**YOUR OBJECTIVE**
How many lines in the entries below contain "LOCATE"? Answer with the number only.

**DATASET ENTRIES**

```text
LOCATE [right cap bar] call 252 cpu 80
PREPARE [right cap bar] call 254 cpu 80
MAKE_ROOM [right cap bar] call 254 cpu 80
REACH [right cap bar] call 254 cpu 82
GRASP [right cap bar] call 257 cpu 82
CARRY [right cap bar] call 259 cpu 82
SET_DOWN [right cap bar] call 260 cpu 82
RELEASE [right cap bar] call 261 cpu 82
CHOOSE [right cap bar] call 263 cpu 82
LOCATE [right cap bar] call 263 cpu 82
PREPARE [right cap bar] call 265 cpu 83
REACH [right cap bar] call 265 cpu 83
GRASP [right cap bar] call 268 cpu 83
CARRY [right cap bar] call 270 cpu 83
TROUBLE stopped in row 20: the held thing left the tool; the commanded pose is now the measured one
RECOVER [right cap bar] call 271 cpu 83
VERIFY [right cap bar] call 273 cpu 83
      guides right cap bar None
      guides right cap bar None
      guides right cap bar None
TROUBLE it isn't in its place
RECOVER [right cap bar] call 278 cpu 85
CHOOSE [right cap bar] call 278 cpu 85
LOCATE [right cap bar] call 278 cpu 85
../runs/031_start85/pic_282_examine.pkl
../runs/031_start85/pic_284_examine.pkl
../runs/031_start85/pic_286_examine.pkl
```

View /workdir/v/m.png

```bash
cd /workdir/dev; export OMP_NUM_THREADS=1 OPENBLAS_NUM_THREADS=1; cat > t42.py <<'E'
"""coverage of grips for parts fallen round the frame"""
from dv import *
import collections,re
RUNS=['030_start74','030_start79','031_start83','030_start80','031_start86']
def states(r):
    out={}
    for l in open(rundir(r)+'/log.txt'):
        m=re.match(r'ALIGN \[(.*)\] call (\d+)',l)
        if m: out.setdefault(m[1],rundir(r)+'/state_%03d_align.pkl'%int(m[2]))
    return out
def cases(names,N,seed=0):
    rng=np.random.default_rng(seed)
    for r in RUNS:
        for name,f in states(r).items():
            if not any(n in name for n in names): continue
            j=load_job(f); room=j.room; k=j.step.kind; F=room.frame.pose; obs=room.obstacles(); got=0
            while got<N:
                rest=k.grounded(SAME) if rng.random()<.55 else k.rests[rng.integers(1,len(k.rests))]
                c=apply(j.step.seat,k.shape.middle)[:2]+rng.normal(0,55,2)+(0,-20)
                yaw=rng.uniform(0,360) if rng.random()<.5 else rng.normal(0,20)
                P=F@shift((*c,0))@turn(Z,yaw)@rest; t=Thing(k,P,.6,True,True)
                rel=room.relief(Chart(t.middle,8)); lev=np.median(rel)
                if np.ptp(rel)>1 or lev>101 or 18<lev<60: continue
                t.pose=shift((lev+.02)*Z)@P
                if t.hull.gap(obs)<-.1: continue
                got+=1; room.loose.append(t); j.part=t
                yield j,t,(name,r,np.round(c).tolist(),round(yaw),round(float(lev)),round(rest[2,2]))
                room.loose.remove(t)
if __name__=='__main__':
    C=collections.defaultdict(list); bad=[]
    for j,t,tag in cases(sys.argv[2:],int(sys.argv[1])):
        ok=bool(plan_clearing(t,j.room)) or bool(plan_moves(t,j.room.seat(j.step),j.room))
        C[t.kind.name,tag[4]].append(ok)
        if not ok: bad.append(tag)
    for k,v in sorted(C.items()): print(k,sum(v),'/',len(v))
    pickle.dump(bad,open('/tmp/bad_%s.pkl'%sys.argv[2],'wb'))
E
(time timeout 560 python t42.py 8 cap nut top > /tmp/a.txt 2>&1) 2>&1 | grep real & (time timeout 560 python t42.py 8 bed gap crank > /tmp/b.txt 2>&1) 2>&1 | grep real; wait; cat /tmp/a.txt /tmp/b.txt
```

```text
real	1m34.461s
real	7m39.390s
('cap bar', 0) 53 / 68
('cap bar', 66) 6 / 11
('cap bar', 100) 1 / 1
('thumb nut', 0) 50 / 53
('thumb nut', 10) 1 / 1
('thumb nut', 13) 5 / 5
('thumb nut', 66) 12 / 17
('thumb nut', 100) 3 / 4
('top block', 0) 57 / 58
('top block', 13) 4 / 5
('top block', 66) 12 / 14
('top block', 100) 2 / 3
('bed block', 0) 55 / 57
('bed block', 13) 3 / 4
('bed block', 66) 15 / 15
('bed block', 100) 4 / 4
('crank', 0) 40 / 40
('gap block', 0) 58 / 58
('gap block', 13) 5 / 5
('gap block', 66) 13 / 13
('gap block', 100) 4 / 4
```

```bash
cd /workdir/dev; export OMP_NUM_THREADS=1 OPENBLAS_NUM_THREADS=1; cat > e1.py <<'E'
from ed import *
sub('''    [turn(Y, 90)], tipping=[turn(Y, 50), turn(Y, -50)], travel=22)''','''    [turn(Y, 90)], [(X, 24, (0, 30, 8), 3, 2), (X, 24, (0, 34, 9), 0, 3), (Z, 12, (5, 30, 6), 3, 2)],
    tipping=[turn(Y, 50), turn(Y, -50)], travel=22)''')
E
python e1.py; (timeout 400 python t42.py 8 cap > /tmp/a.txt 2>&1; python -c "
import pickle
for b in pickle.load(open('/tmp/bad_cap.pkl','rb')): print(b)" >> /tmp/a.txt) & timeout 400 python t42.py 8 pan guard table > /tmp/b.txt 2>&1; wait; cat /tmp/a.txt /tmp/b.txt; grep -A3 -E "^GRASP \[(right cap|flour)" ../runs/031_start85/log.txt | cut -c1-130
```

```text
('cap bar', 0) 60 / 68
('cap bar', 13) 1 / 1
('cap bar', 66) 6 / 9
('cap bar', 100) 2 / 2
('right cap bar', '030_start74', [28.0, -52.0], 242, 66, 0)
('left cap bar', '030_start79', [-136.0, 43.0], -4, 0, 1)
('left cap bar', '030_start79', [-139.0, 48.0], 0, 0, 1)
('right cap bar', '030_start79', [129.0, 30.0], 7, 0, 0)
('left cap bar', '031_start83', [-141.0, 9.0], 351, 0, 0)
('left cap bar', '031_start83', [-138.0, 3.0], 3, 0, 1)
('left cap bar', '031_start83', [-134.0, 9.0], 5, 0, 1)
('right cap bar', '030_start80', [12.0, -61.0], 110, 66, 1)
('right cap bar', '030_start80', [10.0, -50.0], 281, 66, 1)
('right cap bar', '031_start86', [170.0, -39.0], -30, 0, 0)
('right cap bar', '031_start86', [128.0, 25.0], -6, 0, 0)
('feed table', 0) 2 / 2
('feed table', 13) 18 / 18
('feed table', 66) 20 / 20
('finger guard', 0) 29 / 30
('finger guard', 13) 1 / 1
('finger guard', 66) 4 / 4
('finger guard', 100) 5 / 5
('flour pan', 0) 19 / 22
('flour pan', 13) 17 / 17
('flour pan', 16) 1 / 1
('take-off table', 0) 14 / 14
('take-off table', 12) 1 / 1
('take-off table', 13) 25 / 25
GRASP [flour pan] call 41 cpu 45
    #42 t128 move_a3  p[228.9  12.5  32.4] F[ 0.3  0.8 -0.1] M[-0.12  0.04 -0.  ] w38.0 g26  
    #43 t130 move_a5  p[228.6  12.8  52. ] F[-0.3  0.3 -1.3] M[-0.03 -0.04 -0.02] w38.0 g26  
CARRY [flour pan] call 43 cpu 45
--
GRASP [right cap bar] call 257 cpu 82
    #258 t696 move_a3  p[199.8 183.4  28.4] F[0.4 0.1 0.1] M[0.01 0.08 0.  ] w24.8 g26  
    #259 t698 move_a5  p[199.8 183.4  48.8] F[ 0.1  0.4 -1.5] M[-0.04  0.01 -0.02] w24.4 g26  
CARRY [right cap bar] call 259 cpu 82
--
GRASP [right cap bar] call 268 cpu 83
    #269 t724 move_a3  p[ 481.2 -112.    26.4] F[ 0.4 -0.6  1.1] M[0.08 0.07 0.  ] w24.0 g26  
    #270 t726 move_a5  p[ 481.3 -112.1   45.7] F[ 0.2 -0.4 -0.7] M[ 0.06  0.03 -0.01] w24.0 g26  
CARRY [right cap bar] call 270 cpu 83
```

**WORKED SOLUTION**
3